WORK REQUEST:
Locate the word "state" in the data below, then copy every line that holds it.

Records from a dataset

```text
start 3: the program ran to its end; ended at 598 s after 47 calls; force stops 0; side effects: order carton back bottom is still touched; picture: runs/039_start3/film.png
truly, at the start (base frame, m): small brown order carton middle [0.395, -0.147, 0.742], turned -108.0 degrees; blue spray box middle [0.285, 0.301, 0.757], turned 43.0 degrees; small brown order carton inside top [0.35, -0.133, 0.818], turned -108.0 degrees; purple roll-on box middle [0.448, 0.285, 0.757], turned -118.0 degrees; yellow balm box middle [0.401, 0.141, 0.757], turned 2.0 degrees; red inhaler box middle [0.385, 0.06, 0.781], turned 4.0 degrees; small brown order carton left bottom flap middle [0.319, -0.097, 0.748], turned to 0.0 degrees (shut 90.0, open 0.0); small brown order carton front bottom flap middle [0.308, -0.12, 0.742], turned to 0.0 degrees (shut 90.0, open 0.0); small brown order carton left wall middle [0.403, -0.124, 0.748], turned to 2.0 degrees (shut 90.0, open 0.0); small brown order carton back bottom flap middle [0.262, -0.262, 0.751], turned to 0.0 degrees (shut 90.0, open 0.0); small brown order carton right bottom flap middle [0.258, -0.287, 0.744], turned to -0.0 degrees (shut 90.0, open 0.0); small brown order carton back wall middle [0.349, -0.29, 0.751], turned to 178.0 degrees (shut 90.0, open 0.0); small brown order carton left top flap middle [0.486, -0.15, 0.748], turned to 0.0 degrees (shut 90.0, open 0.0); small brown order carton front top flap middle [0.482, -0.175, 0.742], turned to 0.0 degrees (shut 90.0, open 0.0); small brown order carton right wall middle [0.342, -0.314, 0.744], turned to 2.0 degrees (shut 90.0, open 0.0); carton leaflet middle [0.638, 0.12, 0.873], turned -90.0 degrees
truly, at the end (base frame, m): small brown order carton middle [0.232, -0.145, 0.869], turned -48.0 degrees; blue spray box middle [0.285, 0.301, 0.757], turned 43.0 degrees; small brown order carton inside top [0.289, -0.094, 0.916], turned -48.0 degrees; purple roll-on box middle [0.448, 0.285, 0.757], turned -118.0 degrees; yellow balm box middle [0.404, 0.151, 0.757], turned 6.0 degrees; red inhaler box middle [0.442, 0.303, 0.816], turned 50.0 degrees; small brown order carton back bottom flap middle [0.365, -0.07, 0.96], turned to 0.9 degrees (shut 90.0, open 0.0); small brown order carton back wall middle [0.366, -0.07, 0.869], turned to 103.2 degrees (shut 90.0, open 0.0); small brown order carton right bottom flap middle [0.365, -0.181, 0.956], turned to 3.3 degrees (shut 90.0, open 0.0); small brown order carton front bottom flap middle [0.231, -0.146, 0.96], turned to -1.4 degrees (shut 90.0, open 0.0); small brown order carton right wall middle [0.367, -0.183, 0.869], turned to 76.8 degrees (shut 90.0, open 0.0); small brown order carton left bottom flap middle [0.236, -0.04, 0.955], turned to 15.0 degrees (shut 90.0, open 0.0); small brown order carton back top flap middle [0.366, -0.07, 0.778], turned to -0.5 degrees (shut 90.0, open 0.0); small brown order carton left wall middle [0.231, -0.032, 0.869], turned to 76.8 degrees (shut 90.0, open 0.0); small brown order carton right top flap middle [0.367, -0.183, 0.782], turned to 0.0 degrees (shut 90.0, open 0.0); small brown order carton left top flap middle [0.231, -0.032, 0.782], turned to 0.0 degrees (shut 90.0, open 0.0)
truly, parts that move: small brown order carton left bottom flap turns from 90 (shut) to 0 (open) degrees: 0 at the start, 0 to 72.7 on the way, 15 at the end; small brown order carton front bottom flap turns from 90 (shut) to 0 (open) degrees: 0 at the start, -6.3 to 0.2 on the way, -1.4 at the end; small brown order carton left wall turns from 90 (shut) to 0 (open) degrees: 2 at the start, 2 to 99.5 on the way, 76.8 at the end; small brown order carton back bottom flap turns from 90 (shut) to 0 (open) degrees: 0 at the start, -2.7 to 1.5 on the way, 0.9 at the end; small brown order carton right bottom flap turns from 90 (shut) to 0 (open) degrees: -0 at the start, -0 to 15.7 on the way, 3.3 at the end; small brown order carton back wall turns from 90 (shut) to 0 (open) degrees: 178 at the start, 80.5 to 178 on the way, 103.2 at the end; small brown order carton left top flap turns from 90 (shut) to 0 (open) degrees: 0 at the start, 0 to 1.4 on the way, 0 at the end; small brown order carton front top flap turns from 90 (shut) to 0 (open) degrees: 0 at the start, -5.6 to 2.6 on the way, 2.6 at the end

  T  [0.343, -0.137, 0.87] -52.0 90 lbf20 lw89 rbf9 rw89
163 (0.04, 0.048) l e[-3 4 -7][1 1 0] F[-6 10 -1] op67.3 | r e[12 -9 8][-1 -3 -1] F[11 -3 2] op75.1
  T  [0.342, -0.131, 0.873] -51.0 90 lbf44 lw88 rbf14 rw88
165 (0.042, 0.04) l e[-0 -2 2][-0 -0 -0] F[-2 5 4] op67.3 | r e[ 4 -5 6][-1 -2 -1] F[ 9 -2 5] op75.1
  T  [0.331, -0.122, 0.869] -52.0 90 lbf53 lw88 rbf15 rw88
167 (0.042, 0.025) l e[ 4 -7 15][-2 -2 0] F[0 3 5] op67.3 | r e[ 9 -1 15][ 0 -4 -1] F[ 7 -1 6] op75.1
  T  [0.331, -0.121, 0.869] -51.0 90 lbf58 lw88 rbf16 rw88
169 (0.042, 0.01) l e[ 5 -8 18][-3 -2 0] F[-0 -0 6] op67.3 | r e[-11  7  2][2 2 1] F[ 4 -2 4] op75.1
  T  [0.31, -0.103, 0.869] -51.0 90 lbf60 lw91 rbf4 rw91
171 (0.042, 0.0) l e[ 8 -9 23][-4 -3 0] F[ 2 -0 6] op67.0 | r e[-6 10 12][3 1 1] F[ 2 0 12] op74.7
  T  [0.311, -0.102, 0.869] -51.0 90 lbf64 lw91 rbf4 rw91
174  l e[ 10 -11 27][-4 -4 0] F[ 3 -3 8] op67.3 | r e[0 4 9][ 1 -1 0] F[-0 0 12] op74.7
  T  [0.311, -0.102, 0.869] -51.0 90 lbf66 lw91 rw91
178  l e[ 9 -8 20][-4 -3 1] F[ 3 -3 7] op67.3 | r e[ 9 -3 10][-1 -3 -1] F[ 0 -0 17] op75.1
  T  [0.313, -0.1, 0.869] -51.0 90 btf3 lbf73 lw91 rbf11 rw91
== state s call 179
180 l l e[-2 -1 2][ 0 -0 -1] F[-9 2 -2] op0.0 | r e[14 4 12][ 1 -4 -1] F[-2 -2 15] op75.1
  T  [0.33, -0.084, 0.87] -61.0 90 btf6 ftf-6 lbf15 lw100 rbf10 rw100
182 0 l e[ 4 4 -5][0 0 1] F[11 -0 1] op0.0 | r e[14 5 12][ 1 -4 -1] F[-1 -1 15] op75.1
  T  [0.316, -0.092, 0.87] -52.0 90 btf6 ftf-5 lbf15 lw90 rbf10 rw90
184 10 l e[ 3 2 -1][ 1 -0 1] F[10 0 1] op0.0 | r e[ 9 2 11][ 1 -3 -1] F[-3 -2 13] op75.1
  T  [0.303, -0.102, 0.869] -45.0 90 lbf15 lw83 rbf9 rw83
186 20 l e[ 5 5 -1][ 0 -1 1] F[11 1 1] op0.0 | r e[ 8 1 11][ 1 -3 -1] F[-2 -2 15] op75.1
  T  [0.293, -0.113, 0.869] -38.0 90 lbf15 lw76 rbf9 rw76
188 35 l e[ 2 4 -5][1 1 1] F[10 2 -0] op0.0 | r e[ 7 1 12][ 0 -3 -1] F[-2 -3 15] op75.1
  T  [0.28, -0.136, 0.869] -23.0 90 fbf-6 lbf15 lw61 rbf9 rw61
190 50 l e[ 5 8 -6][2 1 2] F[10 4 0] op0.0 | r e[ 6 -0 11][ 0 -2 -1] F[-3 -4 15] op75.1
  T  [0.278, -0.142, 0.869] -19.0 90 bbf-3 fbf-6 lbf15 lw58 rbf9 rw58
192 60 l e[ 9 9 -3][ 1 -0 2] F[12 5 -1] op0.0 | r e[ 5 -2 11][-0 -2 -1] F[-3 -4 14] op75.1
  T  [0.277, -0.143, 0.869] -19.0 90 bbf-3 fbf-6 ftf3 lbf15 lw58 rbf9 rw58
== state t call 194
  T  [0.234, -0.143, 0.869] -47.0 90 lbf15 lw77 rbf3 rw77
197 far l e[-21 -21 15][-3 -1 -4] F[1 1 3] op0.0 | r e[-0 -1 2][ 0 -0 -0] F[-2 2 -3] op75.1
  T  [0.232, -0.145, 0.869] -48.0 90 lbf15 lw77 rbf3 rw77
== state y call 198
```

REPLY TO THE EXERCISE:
== state s call 179
== state t call 194
== state y call 198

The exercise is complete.